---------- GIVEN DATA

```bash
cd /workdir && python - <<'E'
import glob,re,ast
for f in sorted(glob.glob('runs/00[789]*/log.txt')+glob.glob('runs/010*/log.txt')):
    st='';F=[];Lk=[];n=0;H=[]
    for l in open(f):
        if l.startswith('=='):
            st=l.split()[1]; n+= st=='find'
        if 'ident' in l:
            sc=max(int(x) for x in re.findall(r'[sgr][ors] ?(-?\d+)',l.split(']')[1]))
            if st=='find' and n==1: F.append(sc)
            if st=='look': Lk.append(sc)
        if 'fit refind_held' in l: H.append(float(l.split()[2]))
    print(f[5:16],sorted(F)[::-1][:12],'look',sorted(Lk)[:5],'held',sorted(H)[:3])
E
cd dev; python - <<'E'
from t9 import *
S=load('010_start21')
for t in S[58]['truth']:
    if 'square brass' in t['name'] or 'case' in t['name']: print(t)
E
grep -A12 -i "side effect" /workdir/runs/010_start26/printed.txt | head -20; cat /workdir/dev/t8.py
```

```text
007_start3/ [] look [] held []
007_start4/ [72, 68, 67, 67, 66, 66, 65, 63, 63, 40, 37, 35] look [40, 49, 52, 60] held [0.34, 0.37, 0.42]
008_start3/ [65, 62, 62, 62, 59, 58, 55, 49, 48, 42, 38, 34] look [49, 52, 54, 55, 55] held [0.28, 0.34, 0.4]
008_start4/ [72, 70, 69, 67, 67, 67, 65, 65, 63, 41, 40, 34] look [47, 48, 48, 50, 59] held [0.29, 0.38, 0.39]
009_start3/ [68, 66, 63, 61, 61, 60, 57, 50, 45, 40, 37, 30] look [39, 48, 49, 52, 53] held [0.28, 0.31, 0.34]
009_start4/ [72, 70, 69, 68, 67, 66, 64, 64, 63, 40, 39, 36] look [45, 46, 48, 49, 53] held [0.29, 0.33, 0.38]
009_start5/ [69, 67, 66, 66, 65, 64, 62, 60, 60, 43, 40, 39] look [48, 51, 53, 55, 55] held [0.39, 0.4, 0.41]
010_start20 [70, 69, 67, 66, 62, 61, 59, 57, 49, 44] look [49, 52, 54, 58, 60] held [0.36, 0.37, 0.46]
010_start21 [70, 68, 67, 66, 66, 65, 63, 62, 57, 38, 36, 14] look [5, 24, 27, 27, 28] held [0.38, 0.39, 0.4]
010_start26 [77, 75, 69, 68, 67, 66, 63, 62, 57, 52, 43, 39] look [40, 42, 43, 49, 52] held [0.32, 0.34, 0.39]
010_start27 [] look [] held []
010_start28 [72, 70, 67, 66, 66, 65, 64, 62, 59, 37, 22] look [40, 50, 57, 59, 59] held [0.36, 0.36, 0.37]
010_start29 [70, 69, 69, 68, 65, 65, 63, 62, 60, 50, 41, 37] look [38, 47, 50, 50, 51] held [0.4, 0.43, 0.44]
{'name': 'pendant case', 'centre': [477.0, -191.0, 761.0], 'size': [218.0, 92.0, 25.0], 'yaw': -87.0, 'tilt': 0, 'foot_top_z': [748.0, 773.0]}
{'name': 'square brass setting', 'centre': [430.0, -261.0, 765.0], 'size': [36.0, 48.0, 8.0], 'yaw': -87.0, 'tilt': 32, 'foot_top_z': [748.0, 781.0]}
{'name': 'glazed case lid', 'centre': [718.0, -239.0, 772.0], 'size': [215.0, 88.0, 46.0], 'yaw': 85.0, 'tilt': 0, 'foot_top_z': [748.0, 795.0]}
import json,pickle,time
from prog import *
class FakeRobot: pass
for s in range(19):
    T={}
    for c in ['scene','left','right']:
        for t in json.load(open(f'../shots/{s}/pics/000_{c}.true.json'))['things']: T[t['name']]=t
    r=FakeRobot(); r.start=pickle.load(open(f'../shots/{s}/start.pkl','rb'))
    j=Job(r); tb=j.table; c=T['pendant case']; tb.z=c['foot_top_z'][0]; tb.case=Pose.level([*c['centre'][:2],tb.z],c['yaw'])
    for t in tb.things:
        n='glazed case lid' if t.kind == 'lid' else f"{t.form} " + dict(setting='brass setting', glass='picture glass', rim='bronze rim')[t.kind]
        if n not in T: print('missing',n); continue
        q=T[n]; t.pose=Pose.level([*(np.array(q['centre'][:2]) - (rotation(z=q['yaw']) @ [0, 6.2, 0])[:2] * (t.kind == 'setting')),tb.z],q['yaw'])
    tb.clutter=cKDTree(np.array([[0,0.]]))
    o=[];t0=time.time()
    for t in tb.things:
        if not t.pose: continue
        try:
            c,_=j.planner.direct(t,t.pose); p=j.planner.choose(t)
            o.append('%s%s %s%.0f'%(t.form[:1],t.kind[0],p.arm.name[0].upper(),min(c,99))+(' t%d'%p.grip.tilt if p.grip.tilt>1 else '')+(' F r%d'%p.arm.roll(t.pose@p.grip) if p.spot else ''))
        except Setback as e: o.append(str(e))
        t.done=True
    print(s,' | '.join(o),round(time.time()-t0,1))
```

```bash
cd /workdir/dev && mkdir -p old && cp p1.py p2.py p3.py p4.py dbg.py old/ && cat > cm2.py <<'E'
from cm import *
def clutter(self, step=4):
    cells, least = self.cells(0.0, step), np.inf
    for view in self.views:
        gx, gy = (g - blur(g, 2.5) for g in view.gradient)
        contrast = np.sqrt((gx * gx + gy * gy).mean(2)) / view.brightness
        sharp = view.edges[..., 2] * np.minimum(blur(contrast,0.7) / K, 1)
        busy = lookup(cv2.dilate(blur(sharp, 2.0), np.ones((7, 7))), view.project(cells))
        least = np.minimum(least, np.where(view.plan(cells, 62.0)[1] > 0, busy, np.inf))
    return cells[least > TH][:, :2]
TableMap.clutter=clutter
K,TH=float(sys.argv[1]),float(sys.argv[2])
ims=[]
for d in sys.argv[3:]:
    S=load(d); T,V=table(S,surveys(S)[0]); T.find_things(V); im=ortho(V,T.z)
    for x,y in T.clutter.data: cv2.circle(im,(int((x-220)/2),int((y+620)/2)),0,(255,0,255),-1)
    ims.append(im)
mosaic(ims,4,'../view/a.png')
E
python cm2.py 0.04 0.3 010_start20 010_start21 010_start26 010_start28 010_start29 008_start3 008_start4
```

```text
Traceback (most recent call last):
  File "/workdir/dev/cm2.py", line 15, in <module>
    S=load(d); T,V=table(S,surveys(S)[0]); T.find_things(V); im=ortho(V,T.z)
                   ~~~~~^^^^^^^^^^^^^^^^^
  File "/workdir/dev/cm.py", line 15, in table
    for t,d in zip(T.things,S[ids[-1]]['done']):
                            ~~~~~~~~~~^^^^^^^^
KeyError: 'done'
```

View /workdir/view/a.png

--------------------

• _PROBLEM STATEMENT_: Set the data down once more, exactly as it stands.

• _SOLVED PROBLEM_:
```bash
cd /workdir && python - <<'E'
import glob,re,ast
for f in sorted(glob.glob('runs/00[789]*/log.txt')+glob.glob('runs/010*/log.txt')):
    st='';F=[];Lk=[];n=0;H=[]
    for l in open(f):
        if l.startswith('=='):
            st=l.split()[1]; n+= st=='find'
        if 'ident' in l:
            sc=max(int(x) for x in re.findall(r'[sgr][ors] ?(-?\d+)',l.split(']')[1]))
            if st=='find' and n==1: F.append(sc)
            if st=='look': Lk.append(sc)
        if 'fit refind_held' in l: H.append(float(l.split()[2]))
    print(f[5:16],sorted(F)[::-1][:12],'look',sorted(Lk)[:5],'held',sorted(H)[:3])
E
cd dev; python - <<'E'
from t9 import *
S=load('010_start21')
for t in S[58]['truth']:
    if 'square brass' in t['name'] or 'case' in t['name']: print(t)
E
grep -A12 -i "side effect" /workdir/runs/010_start26/printed.txt | head -20; cat /workdir/dev/t8.py
```

```text
007_start3/ [] look [] held []
007_start4/ [72, 68, 67, 67, 66, 66, 65, 63, 63, 40, 37, 35] look [40, 49, 52, 60] held [0.34, 0.37, 0.42]
008_start3/ [65, 62, 62, 62, 59, 58, 55, 49, 48, 42, 38, 34] look [49, 52, 54, 55, 55] held [0.28, 0.34, 0.4]
008_start4/ [72, 70, 69, 67, 67, 67, 65, 65, 63, 41, 40, 34] look [47, 48, 48, 50, 59] held [0.29, 0.38, 0.39]
009_start3/ [68, 66, 63, 61, 61, 60, 57, 50, 45, 40, 37, 30] look [39, 48, 49, 52, 53] held [0.28, 0.31, 0.34]
009_start4/ [72, 70, 69, 68, 67, 66, 64, 64, 63, 40, 39, 36] look [45, 46, 48, 49, 53] held [0.29, 0.33, 0.38]
009_start5/ [69, 67, 66, 66, 65, 64, 62, 60, 60, 43, 40, 39] look [48, 51, 53, 55, 55] held [0.39, 0.4, 0.41]
010_start20 [70, 69, 67, 66, 62, 61, 59, 57, 49, 44] look [49, 52, 54, 58, 60] held [0.36, 0.37, 0.46]
010_start21 [70, 68, 67, 66, 66, 65, 63, 62, 57, 38, 36, 14] look [5, 24, 27, 27, 28] held [0.38, 0.39, 0.4]
010_start26 [77, 75, 69, 68, 67, 66, 63, 62, 57, 52, 43, 39] look [40, 42, 43, 49, 52] held [0.32, 0.34, 0.39]
010_start27 [] look [] held []
010_start28 [72, 70, 67, 66, 66, 65, 64, 62, 59, 37, 22] look [40, 50, 57, 59, 59] held [0.36, 0.36, 0.37]
010_start29 [70, 69, 69, 68, 65, 65, 63, 62, 60, 50, 41, 37] look [38, 47, 50, 50, 51] held [0.4, 0.43, 0.44]
{'name': 'pendant case', 'centre': [477.0, -191.0, 761.0], 'size': [218.0, 92.0, 25.0], 'yaw': -87.0, 'tilt': 0, 'foot_top_z': [748.0, 773.0]}
{'name': 'square brass setting', 'centre': [430.0, -261.0, 765.0], 'size': [36.0, 48.0, 8.0], 'yaw': -87.0, 'tilt': 32, 'foot_top_z': [748.0, 781.0]}
{'name': 'glazed case lid', 'centre': [718.0, -239.0, 772.0], 'size': [215.0, 88.0, 46.0], 'yaw': 85.0, 'tilt': 0, 'foot_top_z': [748.0, 795.0]}
import json,pickle,time
from prog import *
class FakeRobot: pass
for s in range(19):
    T={}
    for c in ['scene','left','right']:
        for t in json.load(open(f'../shots/{s}/pics/000_{c}.true.json'))['things']: T[t['name']]=t
    r=FakeRobot(); r.start=pickle.load(open(f'../shots/{s}/start.pkl','rb'))
    j=Job(r); tb=j.table; c=T['pendant case']; tb.z=c['foot_top_z'][0]; tb.case=Pose.level([*c['centre'][:2],tb.z],c['yaw'])
    for t in tb.things:
        n='glazed case lid' if t.kind == 'lid' else f"{t.form} " + dict(setting='brass setting', glass='picture glass', rim='bronze rim')[t.kind]
        if n not in T: print('missing',n); continue
        q=T[n]; t.pose=Pose.level([*(np.array(q['centre'][:2]) - (rotation(z=q['yaw']) @ [0, 6.2, 0])[:2] * (t.kind == 'setting')),tb.z],q['yaw'])
    tb.clutter=cKDTree(np.array([[0,0.]]))
    o=[];t0=time.time()
    for t in tb.things:
        if not t.pose: continue
        try:
            c,_=j.planner.direct(t,t.pose); p=j.planner.choose(t)
            o.append('%s%s %s%.0f'%(t.form[:1],t.kind[0],p.arm.name[0].upper(),min(c,99))+(' t%d'%p.grip.tilt if p.grip.tilt>1 else '')+(' F r%d'%p.arm.roll(t.pose@p.grip) if p.spot else ''))
        except Setback as e: o.append(str(e))
        t.done=True
    print(s,' | '.join(o),round(time.time()-t0,1))
```

```bash
cd /workdir/dev && mkdir -p old && cp p1.py p2.py p3.py p4.py dbg.py old/ && cat > cm2.py <<'E'
from cm import *
def clutter(self, step=4):
    cells, least = self.cells(0.0, step), np.inf
    for view in self.views:
        gx, gy = (g - blur(g, 2.5) for g in view.gradient)
        contrast = np.sqrt((gx * gx + gy * gy).mean(2)) / view.brightness
        sharp = view.edges[..., 2] * np.minimum(blur(contrast,0.7) / K, 1)
        busy = lookup(cv2.dilate(blur(sharp, 2.0), np.ones((7, 7))), view.project(cells))
        least = np.minimum(least, np.where(view.plan(cells, 62.0)[1] > 0, busy, np.inf))
    return cells[least > TH][:, :2]
TableMap.clutter=clutter
K,TH=float(sys.argv[1]),float(sys.argv[2])
ims=[]
for d in sys.argv[3:]:
    S=load(d); T,V=table(S,surveys(S)[0]); T.find_things(V); im=ortho(V,T.z)
    for x,y in T.clutter.data: cv2.circle(im,(int((x-220)/2),int((y+620)/2)),0,(255,0,255),-1)
    ims.append(im)
mosaic(ims,4,'../view/a.png')
E
python cm2.py 0.04 0.3 010_start20 010_start21 010_start26 010_start28 010_start29 008_start3 008_start4
```

```text
Traceback (most recent call last):
  File "/workdir/dev/cm2.py", line 15, in <module>
    S=load(d); T,V=table(S,surveys(S)[0]); T.find_things(V); im=ortho(V,T.z)
                   ~~~~~^^^^^^^^^^^^^^^^^
  File "/workdir/dev/cm.py", line 15, in table
    for t,d in zip(T.things,S[ids[-1]]['done']):
                            ~~~~~~~~~~^^^^^^^^
KeyError: 'done'
```

View /workdir/view/a.png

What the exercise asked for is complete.